Which pattern does not follow the rule subtract 8, multiply by 2, subtract 8, multiply by 2, ...?
The pattern that does not follow the given rule is "subtract 8, multiply by 2, subtract 8, multiply by 2, ...".
To identify the pattern that does not follow the given rule of "subtract 8, multiply by 2, subtract 8, multiply by 2," we need to examine the sequence of numbers closely.
Let's start with an example to illustrate the rule:
Starting number: 10
Step 1: Subtract 8: 10 - 8 = 2
Step 2: Multiply by 2: 2 * 2 = 4
Step 3: Subtract 8: 4 - 8 = -4
Step 4: Multiply by 2: -4 * 2 = -8
The first few numbers in this pattern are 10, 2, -4, -8.

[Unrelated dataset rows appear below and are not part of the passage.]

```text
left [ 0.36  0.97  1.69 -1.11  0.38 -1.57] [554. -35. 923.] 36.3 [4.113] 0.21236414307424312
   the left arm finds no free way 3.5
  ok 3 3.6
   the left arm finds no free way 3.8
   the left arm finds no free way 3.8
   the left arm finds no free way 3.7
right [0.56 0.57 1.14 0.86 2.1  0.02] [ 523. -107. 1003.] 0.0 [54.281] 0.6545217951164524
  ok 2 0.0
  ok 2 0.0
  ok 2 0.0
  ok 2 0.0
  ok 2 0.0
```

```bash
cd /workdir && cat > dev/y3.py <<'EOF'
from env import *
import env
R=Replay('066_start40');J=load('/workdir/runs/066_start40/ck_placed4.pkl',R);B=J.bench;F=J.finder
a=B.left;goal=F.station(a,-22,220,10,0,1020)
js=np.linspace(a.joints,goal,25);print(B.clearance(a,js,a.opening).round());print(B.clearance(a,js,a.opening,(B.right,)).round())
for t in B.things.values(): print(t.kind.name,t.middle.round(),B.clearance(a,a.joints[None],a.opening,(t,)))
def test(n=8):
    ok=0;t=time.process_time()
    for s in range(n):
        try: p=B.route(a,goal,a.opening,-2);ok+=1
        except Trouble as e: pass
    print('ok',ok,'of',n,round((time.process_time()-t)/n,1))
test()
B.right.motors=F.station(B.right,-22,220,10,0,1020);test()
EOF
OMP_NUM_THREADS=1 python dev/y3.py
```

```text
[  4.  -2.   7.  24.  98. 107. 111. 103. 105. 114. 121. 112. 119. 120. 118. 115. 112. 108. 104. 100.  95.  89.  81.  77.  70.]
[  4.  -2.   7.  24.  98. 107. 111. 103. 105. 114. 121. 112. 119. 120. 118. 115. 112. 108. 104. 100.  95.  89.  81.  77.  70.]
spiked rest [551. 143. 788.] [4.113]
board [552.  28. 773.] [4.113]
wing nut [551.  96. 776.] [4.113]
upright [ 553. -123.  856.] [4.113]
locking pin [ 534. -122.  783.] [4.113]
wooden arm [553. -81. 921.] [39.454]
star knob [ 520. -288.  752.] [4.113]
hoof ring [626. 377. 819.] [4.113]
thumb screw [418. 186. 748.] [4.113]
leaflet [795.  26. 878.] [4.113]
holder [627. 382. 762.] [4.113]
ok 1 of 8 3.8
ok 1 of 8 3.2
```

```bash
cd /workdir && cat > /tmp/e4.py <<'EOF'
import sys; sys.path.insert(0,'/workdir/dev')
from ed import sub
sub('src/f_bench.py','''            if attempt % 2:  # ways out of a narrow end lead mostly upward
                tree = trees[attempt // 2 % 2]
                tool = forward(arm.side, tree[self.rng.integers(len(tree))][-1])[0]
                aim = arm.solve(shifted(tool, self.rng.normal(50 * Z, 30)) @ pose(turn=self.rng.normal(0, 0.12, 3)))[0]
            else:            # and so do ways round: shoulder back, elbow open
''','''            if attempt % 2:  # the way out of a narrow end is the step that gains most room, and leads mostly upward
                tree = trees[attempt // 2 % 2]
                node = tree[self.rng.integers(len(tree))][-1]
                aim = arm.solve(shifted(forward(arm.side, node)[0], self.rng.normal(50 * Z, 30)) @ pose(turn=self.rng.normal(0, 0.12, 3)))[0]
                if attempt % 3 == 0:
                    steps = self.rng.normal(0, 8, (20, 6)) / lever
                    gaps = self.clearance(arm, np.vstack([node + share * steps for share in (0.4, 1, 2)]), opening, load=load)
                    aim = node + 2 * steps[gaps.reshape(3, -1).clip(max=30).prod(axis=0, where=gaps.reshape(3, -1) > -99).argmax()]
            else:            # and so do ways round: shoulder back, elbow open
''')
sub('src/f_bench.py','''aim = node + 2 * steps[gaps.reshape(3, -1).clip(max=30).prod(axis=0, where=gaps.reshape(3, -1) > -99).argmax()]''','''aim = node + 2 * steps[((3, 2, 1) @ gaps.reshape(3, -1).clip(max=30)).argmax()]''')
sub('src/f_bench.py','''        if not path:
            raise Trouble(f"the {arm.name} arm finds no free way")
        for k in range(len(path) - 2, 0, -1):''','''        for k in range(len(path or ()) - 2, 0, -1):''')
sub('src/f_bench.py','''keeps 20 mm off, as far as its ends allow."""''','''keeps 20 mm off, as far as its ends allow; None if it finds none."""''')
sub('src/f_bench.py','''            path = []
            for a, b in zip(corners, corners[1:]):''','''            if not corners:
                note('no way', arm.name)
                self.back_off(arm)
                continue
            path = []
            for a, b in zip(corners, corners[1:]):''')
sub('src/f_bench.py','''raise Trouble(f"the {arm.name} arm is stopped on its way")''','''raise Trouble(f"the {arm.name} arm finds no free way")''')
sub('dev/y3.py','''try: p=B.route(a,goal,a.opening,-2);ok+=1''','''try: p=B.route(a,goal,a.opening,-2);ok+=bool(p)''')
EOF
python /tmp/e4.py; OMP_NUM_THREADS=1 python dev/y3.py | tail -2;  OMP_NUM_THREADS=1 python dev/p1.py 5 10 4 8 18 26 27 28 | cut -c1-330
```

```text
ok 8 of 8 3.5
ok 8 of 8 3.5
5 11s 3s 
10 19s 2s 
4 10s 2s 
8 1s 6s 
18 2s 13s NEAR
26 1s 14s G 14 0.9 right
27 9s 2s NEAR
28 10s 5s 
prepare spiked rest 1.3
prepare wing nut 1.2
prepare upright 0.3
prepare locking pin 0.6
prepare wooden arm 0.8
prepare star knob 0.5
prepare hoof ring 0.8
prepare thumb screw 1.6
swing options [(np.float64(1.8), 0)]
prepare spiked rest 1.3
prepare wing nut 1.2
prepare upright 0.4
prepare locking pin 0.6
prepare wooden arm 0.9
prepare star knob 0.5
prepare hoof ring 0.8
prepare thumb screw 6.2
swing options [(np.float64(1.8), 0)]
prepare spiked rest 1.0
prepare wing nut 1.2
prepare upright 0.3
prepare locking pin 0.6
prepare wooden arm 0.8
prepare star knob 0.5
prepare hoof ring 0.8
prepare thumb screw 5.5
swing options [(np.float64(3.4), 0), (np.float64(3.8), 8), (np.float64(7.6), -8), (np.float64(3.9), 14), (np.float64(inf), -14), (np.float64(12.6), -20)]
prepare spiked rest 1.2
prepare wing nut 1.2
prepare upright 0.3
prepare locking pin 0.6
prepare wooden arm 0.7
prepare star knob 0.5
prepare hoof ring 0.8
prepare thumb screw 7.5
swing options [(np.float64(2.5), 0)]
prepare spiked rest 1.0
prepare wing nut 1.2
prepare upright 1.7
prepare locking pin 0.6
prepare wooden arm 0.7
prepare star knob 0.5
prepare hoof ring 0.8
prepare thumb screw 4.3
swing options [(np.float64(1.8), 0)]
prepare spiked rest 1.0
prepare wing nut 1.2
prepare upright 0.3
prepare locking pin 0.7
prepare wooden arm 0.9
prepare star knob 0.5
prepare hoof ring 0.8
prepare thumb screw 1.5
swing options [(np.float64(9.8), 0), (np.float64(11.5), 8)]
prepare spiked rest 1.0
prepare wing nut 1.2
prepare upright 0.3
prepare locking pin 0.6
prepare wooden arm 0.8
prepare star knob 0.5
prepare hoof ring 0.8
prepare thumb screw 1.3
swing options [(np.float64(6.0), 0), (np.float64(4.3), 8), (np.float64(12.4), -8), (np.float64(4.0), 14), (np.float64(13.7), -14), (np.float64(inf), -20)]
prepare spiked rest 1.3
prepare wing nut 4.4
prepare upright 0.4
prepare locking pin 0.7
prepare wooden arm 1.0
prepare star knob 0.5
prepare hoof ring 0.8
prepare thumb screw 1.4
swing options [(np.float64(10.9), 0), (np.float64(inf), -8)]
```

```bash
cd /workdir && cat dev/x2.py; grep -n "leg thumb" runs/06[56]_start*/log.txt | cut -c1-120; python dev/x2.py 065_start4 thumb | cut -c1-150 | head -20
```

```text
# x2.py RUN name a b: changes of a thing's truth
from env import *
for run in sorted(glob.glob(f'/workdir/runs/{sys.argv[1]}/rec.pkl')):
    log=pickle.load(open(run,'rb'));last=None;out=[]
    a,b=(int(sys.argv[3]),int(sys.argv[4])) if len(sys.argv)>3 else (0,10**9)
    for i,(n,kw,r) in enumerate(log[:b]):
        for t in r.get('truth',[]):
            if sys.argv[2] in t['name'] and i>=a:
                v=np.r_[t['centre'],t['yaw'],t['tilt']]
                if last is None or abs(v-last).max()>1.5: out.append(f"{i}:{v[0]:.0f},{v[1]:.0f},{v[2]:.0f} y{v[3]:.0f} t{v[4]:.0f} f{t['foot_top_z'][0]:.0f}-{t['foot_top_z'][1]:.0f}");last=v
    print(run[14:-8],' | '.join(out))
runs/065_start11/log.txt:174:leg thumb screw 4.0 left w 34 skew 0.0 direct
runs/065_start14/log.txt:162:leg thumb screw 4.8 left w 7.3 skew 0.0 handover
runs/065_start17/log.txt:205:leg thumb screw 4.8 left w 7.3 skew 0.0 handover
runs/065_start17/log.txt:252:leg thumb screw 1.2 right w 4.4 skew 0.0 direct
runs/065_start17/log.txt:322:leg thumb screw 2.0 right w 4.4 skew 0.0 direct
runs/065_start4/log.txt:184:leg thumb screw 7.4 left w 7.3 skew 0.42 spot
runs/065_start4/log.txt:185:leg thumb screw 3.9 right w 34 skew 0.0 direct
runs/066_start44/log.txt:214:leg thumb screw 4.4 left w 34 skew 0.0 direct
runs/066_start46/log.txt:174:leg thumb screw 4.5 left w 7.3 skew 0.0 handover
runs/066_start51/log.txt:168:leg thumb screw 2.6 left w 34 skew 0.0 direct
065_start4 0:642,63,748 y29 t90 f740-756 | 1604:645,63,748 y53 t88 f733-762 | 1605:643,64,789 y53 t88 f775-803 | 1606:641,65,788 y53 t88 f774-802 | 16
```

Now let's apply the rule to a few more numbers to see if there is any deviation from the pattern:
Starting number: 16
Step 1: Subtract 8: 16 - 8 = 8
Step 2: Multiply by 2: 8 * 2 = 16
Step 3: Subtract 8: 16 - 8 = 8
Step 4: Multiply by 2: 8 * 2 = 16
Starting number: -2
Step 1: Subtract 8: -2 - 8 = -10
Step 2: Multiply by 2: -10 * 2 = -20
Step 3: Subtract 8: -20 - 8 = -28
Step 4: Multiply by 2: -28 * 2 = -56
Starting number: 5
Step 1: Subtract 8: 5 - 8 = -3
Step 2: Multiply by 2: -3 * 2 = -6
Step 3: Subtract 8: -6 - 8 = -14
Step 4: Multiply by 2: -14 * 2 = -28
Starting number: 0
Step 1: Subtract 8: 0 - 8 = -8
Step 2: Multiply by 2: -8 * 2 = -16
Step 3: Subtract 8: -16 - 8 = -24
Step 4: Multiply by 2: -24 * 2 = -48
As we can see, all the numbers in the sequence follow the rule of "subtract 8, multiply by 2" except for the number 8. The pattern that does not follow the rule is: 16, 8, 16.
Therefore, the pattern that does not follow the rule is 16, 8, 16.